THERE is a youth group which has put up a blog Save Guimaras in an effort to mobilize young people to help in relief or rehabilitation efforts in the island.

Heading this effort is Tuesday Gutierrez, who you can contact at email address: tuesdaygutz@hotmail.com or through chikka number 004367431. She needs our help in drawing up action programs to help the island. The provincial government of Guimaras can only do so much with its limited resources, but young people like us can organize and do more to help Guimarasnons face a better future.

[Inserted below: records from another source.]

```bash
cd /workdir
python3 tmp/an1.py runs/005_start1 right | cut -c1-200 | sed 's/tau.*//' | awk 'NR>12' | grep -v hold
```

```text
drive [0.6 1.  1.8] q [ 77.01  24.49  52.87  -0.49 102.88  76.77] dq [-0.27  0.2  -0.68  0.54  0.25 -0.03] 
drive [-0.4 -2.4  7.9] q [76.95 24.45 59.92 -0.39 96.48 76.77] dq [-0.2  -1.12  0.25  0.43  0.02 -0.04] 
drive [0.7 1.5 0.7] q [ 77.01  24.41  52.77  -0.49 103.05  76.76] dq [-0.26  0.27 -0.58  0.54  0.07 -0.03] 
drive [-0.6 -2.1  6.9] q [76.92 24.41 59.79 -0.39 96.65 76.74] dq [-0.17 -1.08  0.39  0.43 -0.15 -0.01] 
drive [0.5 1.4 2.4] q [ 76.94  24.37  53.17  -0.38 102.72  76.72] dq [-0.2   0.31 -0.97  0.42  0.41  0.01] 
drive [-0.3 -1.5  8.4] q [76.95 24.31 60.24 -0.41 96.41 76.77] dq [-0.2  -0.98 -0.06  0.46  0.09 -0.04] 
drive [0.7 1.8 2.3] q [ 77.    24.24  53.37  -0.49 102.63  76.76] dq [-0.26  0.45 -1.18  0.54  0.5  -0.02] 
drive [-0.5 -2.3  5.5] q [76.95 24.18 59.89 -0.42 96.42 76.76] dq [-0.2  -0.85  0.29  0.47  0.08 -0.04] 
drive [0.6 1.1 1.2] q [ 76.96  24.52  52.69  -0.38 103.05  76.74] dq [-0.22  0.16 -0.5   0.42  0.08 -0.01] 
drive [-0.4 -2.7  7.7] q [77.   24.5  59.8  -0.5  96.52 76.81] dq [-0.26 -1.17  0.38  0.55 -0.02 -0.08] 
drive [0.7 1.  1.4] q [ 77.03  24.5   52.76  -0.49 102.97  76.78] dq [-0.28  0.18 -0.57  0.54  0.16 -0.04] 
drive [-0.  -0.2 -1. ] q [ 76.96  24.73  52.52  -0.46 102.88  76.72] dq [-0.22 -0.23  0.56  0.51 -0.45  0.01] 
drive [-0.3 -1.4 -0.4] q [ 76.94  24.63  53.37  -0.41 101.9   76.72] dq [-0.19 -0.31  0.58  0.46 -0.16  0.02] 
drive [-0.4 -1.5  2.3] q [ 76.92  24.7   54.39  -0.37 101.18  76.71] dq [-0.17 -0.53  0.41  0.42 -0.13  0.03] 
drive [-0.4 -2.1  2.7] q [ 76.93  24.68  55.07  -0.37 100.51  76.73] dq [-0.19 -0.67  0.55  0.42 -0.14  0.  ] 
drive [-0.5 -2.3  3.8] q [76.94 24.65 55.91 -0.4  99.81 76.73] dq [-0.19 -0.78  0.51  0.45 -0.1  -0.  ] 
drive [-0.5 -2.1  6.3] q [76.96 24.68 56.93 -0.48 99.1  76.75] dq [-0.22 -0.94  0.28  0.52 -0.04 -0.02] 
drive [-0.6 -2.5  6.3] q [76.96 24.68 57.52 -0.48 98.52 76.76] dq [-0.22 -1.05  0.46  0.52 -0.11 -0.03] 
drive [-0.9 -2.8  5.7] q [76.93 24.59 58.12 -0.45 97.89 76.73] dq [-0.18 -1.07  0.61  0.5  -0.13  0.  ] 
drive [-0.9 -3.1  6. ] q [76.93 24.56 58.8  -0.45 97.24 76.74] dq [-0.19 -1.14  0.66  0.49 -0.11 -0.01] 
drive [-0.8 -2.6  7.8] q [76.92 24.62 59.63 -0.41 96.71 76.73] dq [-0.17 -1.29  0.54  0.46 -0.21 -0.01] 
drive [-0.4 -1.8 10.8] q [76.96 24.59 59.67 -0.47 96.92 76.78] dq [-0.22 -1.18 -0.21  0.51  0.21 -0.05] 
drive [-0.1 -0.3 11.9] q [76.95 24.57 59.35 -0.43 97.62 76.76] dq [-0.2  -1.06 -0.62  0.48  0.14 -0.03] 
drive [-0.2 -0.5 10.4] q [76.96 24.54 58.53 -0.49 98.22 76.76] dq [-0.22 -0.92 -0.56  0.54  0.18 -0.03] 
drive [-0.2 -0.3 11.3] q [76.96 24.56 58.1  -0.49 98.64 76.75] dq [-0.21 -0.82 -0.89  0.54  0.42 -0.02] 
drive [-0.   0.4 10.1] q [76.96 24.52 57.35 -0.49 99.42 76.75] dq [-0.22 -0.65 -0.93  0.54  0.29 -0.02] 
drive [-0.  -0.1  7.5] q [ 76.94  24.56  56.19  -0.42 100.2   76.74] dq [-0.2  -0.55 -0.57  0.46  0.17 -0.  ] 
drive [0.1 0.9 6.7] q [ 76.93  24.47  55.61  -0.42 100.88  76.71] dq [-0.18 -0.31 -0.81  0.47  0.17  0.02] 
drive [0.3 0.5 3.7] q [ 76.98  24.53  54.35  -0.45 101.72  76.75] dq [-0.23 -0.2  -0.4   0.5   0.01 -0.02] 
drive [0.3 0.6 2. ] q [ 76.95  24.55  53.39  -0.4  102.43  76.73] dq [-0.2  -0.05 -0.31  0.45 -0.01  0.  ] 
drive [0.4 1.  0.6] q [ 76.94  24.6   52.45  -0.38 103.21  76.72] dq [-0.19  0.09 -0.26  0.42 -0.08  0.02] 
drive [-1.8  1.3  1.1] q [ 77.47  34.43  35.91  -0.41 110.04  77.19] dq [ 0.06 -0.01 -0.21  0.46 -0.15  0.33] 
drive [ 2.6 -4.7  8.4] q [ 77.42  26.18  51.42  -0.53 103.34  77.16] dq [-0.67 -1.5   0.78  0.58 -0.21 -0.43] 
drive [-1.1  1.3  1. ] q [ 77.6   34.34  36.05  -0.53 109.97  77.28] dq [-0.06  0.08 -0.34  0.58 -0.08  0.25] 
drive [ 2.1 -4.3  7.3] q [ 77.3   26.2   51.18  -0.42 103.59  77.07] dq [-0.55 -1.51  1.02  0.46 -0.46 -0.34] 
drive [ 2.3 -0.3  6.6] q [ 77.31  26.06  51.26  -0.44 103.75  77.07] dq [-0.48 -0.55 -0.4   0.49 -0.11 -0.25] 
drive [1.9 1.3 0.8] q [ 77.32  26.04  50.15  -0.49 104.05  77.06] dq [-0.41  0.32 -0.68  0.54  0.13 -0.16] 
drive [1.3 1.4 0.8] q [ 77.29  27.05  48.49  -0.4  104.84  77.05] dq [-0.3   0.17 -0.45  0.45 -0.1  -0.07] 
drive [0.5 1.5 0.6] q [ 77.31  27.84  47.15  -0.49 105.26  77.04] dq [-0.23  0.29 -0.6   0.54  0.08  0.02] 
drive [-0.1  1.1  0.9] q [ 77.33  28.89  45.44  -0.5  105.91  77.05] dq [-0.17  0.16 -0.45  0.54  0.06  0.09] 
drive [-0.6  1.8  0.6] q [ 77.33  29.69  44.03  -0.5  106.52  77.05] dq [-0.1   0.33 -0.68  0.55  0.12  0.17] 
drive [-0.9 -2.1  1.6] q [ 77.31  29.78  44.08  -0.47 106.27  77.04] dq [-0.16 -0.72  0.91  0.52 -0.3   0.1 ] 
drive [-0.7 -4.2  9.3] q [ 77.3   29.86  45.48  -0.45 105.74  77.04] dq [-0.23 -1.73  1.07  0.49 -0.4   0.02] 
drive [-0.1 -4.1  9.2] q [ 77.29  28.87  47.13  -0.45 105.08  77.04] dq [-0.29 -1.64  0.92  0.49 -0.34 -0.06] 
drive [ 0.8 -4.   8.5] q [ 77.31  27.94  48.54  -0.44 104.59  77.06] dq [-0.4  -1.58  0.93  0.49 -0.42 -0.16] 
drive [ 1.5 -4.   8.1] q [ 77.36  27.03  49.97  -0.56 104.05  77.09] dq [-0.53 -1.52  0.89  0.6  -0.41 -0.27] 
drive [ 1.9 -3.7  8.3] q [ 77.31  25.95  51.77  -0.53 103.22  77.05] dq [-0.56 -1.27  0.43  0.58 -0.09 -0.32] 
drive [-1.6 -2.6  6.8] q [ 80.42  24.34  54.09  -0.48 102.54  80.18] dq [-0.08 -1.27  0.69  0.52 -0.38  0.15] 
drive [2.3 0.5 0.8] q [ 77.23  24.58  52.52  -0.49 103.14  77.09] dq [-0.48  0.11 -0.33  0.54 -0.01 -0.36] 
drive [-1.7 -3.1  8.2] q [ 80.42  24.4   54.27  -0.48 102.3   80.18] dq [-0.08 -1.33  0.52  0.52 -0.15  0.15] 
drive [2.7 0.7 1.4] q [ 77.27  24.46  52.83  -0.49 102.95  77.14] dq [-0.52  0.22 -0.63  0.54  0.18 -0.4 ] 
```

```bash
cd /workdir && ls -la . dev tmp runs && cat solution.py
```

Also, I went to a favorite salon today, Piandré along Timog Ave., Quezon City, to get my monthly hair and facial treatments, and was happy to note that it belongs to SOS Guimaras, the alliance of hair salons which have been gathering cut hair from their clients to send to Guimaras. The owner of Piandré even printed grey T-shirts with “SOS Guimaras” in big bold black fonts, to be used by the salon staff, and raise public awareness on the tragedy that has befallen this Visayan island.

While doubts have been raised on using cut hair to mop up the oil spill due to its long lifetime before decomposition, studies have noted its effectivity in absorbing slicks of this nature. What is most urgent is to clean the sludge, and we can all help out by having hair cuts. My appeal goes out especially to those with long hair. Mabilis magpatubo ng buhok, pero matagal bago makakabangon ang Guimaras kung di natin tutulungan.

Please go to Piandré, which has outlets in Quezon City, Makati, and Alabang.

What Guimaras needs is action right now, not just dead air rhetorics like our politicians. Get involved.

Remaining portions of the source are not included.